Manajemen keuangan yang rapi menjadi kunci kelancaran produksi, mulai dari anggaran aktor, lokasi, hingga departemen teknis lainnya.
Senior Vice President MSME Amar Bank, Josua Sloane, menegaskan sektor ekonomi kreatif, terutama film, membutuhkan dukungan perbankan yang lebih relevan. Sejak 2014, Amar Bank menjadi pionir bank digital di Indonesia dengan fokus 60 persen portofolionya pada UMKM.
“Tahun ini kami melihat industri film semakin meningkat. Talenta bagus, tapi pengelolaan keuangannya masih menjadi masalah. Banyak yang bertanya apakah portofolio mereka bisa dikelola lewat Amar Bank, dan dari situ kami keluarkan Amar Bank Bisnis,” ujarnya.
Aplikasi ini dikenalkan di JAFF Market 2025 sebagai solusi perbankan untuk pelaku industri kecil menengah, khususnya film.
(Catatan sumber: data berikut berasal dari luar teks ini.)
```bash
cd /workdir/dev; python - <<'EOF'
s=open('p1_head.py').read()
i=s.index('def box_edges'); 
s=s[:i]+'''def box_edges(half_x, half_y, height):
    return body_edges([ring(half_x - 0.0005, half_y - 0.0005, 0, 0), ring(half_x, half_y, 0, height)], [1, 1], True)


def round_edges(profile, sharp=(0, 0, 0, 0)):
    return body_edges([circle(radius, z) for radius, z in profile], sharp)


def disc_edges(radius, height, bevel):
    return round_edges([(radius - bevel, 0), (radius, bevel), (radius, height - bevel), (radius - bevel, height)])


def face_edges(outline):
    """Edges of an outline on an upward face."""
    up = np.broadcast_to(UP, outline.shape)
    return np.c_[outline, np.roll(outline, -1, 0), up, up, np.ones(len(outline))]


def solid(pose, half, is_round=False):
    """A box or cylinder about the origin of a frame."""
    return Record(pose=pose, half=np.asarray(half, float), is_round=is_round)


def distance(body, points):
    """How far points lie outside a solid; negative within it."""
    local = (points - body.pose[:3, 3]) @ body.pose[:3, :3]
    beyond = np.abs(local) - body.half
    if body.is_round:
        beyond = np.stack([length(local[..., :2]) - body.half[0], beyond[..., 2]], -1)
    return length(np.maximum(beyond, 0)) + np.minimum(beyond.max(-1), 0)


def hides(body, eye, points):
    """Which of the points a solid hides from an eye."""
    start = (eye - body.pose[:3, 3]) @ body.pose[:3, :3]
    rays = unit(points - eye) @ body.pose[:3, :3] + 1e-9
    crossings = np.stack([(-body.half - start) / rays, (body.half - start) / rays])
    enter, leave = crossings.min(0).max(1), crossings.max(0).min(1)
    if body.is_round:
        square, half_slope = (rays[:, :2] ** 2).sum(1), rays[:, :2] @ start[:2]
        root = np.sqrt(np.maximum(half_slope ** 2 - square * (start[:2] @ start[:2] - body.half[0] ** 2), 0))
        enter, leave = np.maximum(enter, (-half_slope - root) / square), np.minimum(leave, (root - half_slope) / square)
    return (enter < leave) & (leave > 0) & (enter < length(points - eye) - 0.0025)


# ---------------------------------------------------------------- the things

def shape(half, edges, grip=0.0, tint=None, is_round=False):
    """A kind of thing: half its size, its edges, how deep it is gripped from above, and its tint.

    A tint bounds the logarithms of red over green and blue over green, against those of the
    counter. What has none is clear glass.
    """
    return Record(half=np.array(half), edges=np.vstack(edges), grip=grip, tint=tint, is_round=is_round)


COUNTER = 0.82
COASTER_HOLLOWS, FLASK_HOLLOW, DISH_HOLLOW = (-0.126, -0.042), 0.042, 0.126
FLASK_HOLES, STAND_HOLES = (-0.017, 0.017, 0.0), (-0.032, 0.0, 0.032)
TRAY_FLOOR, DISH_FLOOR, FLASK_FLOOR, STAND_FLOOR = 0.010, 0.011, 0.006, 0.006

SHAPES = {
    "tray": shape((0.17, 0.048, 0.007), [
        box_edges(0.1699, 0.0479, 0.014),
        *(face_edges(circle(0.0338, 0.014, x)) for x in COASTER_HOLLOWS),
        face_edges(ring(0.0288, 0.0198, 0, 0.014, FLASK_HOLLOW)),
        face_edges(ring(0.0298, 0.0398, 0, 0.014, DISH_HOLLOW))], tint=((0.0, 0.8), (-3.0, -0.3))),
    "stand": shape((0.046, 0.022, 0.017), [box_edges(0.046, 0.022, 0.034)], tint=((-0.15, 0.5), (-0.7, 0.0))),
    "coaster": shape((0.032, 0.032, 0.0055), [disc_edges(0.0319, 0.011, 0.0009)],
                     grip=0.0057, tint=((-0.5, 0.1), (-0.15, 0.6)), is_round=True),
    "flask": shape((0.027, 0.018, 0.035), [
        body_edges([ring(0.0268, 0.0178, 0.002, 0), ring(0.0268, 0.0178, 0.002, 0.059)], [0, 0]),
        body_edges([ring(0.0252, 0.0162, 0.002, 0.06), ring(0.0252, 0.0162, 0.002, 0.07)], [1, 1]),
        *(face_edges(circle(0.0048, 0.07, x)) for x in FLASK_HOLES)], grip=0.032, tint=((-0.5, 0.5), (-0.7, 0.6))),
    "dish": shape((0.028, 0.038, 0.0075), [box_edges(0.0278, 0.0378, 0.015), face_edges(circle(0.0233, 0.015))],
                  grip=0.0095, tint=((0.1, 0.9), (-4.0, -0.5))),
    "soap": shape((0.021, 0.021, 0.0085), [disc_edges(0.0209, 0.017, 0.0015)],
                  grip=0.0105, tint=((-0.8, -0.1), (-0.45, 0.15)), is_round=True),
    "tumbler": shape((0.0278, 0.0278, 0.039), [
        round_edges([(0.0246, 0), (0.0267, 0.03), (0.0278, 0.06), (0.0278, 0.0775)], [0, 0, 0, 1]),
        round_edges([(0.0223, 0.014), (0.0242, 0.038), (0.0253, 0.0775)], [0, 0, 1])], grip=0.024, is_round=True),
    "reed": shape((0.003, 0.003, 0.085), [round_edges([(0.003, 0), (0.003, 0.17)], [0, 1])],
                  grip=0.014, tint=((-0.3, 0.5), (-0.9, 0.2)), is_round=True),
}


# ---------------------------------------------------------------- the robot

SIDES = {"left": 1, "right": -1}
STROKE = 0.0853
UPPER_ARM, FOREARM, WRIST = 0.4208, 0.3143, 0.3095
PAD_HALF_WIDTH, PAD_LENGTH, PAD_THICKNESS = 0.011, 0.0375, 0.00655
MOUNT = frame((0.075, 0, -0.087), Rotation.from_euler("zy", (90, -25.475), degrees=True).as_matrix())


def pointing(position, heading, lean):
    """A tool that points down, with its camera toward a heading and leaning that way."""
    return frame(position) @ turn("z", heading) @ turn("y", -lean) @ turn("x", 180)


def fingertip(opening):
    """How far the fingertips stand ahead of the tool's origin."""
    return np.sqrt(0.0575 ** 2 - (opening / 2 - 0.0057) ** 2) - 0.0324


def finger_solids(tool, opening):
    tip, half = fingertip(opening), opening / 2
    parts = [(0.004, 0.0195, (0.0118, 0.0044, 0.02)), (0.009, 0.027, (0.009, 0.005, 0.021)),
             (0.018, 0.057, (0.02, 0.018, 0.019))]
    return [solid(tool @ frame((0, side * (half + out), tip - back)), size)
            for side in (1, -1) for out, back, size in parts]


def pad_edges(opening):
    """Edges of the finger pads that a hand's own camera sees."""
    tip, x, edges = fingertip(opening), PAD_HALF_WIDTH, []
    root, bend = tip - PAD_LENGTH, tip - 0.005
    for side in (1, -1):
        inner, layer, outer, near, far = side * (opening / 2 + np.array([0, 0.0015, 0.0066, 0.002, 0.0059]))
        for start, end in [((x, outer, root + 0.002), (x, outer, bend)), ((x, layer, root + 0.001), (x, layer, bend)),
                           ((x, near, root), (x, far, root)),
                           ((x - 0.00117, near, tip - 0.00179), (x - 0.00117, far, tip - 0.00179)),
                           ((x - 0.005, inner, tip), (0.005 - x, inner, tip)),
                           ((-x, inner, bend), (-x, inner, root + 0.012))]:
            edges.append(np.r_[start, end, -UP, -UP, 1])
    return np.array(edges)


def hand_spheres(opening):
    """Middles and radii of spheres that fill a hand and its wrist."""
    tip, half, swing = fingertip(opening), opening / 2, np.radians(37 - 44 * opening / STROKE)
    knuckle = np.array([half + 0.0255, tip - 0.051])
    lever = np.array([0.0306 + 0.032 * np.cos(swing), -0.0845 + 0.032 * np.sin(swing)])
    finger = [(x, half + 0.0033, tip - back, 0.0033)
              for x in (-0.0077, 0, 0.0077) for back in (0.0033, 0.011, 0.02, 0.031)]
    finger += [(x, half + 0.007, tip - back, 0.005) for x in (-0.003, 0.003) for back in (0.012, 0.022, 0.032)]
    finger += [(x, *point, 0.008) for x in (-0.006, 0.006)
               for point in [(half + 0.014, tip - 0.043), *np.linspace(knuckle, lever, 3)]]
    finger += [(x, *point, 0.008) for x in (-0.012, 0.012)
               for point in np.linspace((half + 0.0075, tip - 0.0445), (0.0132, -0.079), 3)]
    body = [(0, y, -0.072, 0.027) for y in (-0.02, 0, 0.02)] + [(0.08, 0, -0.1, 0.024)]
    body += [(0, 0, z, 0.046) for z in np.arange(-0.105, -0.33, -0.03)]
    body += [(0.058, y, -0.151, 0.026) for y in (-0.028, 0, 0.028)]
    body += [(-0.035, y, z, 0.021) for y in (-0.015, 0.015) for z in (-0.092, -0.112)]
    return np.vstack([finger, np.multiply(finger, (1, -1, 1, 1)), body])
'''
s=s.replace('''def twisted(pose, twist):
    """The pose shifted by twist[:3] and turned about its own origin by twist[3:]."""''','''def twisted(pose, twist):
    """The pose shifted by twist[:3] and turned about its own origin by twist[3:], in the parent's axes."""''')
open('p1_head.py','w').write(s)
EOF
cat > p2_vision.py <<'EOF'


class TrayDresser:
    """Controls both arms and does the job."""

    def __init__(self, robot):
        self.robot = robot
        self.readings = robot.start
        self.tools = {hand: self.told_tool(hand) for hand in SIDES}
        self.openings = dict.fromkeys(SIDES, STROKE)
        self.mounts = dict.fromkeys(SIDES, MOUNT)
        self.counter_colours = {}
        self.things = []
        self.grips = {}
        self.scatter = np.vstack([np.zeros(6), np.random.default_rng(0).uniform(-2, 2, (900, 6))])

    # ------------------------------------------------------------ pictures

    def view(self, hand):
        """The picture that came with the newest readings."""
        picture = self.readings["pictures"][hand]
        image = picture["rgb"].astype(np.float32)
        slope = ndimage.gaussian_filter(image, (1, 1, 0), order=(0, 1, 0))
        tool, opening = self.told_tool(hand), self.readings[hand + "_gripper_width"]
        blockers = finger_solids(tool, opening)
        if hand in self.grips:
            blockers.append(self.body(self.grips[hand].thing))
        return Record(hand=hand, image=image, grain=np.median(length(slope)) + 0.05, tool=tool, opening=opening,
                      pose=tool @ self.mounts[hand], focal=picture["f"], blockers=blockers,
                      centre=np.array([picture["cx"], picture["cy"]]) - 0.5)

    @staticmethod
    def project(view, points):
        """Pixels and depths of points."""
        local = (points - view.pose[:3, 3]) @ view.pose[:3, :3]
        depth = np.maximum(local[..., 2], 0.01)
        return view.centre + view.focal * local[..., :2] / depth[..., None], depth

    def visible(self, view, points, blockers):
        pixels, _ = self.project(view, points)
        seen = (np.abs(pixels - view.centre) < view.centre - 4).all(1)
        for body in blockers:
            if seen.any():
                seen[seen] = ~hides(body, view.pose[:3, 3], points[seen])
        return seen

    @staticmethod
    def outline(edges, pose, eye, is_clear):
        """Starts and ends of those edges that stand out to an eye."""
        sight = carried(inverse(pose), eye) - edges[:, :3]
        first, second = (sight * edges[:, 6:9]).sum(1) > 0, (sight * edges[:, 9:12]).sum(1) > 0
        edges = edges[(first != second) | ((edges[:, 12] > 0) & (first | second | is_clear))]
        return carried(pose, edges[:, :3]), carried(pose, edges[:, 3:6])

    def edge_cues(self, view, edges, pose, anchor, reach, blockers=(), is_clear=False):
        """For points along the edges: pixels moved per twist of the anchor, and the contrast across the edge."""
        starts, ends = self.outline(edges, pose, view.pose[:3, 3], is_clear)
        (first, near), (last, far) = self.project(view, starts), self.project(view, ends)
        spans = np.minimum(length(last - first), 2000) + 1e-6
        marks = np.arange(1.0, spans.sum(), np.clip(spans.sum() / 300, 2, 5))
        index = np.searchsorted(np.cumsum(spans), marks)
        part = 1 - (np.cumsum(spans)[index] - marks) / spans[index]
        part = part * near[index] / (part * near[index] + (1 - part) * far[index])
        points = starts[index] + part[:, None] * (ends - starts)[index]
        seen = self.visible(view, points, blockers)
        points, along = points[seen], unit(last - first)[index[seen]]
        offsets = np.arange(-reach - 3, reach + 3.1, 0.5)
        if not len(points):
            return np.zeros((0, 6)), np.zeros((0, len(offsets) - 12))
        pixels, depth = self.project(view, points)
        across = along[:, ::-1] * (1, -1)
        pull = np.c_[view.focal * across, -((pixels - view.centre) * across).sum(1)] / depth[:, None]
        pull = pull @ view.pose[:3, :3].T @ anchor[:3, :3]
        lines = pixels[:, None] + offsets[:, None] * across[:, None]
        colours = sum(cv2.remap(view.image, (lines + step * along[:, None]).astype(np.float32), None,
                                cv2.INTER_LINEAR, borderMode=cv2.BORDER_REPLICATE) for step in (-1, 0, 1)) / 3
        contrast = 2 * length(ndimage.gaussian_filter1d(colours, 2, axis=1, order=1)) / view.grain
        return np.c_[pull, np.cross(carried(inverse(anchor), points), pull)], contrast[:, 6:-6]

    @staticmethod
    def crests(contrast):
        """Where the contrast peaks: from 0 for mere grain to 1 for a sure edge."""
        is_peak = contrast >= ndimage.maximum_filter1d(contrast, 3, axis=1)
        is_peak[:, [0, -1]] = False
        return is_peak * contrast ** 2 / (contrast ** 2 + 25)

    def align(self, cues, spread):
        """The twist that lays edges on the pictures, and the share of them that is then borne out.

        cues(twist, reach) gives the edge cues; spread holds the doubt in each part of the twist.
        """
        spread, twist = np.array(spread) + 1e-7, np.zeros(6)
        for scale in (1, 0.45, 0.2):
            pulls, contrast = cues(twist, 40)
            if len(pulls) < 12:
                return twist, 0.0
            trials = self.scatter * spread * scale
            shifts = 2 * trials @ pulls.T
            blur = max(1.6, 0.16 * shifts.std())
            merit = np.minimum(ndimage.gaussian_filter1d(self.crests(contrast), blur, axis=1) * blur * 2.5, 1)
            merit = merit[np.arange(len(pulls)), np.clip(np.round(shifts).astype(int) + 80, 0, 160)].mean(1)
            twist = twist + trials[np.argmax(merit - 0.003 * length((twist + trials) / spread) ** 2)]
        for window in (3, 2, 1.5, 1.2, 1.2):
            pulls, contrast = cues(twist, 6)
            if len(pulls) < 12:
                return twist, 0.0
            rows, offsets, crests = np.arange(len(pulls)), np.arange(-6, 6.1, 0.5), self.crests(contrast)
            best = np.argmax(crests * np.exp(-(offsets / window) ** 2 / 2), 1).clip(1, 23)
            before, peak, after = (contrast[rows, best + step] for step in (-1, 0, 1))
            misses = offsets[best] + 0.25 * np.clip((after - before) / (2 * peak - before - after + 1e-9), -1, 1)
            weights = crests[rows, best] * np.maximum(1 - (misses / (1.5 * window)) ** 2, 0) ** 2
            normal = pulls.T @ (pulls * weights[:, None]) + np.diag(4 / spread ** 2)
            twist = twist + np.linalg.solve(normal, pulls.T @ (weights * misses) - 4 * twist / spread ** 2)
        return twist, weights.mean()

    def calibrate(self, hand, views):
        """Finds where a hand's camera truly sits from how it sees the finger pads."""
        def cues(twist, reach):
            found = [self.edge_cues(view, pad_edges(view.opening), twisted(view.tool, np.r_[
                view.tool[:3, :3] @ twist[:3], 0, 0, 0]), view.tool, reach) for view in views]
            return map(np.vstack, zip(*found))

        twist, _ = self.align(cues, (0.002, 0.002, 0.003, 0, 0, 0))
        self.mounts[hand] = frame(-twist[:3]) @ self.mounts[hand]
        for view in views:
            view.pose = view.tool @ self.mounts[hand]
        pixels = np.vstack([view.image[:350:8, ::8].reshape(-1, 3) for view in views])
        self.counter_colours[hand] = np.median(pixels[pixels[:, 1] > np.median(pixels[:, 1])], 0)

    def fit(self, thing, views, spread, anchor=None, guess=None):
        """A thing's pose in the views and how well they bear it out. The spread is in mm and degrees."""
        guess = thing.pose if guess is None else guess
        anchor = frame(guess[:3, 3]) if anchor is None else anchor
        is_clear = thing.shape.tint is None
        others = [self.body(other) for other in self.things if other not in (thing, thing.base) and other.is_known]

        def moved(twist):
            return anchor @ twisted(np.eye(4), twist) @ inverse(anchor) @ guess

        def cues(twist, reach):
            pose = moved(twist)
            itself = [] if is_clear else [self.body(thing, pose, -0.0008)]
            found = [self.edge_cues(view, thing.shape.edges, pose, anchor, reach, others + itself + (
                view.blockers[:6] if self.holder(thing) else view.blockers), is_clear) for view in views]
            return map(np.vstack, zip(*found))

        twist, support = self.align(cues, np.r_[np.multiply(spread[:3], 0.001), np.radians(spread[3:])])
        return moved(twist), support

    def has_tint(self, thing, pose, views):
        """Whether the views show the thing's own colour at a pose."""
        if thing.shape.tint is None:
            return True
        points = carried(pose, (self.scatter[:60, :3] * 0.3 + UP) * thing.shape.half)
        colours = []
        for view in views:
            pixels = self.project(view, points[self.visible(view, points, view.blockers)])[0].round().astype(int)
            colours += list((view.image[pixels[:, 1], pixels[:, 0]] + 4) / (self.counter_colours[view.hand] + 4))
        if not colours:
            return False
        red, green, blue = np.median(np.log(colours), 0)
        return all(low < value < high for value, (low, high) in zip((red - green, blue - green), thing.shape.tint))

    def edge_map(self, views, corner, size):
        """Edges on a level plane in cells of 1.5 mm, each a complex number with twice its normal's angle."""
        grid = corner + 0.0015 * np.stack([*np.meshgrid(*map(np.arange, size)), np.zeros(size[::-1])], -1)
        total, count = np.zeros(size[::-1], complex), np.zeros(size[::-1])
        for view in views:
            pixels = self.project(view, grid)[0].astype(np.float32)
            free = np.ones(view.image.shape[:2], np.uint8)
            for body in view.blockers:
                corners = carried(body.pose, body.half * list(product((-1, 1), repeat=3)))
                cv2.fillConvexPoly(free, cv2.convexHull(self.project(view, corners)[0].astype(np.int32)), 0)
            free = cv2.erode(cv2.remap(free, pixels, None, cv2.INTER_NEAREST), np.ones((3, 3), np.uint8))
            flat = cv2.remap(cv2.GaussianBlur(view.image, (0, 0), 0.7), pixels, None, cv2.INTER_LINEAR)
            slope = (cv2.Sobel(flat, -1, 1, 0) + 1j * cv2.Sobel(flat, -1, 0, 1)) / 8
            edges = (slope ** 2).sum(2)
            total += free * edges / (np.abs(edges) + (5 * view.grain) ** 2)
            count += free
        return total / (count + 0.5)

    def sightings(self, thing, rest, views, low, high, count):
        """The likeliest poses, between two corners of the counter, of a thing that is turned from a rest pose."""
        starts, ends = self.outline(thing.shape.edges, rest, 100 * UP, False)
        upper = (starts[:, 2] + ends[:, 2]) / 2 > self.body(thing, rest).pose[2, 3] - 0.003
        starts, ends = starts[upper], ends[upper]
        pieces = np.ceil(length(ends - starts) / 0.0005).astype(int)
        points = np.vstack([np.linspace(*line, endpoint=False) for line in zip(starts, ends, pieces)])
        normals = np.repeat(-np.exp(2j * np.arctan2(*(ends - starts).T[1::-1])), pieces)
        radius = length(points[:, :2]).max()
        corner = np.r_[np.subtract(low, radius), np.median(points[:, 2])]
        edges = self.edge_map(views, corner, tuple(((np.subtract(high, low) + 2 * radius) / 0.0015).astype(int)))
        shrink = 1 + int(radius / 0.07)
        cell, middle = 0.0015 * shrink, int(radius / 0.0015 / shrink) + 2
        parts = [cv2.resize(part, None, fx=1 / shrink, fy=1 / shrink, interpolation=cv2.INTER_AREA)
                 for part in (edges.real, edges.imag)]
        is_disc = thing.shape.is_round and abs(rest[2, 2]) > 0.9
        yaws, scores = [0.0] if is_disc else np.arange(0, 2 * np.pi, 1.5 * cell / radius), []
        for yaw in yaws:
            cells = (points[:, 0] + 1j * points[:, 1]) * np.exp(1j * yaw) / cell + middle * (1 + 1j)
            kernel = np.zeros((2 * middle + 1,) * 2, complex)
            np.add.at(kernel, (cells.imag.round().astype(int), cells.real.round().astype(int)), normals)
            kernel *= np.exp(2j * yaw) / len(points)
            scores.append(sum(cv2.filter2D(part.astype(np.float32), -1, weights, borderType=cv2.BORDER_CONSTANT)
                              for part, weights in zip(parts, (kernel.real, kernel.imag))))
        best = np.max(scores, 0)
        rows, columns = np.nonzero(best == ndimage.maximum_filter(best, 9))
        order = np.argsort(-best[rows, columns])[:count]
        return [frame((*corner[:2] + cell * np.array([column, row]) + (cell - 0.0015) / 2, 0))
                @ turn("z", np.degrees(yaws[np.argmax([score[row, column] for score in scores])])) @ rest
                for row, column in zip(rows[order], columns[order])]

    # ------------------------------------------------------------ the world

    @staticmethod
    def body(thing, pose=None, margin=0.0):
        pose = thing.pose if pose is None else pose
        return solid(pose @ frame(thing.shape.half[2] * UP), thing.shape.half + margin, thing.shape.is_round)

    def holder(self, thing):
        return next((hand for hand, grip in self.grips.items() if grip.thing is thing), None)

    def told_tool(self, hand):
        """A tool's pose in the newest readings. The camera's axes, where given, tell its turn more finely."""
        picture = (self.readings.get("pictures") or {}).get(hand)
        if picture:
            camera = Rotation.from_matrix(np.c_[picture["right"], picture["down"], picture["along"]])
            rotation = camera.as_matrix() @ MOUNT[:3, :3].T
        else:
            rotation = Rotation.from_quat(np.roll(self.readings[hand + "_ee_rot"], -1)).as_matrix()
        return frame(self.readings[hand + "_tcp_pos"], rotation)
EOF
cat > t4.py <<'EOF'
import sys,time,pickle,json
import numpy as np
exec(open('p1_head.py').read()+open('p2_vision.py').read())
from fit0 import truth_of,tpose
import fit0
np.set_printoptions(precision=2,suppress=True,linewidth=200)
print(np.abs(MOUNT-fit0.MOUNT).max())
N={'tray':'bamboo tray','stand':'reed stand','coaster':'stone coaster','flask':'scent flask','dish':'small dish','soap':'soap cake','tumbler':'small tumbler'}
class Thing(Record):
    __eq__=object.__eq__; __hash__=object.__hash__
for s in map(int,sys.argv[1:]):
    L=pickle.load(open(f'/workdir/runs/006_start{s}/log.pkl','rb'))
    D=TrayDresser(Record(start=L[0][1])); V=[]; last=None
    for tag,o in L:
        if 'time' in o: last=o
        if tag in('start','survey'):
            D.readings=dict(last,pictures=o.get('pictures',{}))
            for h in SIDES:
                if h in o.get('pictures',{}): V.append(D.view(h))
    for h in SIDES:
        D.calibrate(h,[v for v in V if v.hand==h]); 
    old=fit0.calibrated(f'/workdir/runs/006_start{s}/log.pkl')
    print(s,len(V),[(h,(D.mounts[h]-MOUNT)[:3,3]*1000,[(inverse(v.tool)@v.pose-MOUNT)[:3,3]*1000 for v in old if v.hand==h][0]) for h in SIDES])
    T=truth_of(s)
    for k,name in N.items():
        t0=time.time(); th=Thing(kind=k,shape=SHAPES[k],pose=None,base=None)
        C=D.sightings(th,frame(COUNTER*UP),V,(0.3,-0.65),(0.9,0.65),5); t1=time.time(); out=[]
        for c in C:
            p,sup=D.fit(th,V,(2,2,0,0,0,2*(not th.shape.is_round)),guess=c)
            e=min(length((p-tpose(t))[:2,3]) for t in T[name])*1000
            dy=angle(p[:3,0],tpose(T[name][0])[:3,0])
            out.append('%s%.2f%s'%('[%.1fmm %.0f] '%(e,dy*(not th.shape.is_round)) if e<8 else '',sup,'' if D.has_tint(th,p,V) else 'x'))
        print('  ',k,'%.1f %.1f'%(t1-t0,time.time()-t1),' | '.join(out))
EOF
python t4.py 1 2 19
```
Fitur-fitur yang disediakan dirancang untuk membantu pembuat film dalam pencatatan transaksi dan pengelolaan proyek.
Amar Bank menawarkan dua solusi utama: pendanaan dan pengelolaan keuangan. Bank ini menganalisis kondisi finansial setiap proyek, kapasitas pembayaran, hingga potensi pendapatan. Tidak hanya untuk PH, tetapi juga artis, penyedia peralatan, dan pekerja profesional lain dalam ekosistem film.
“Kami sudah menangani dua film. Kami masuk ke pasar yang belum dimasuki bank konvensional. Tahun 2025, pasar ekonomi kreatif besar, pemainnya banyak dan solid, tapi belum ada bank yang benar-benar masuk,” kata Josua.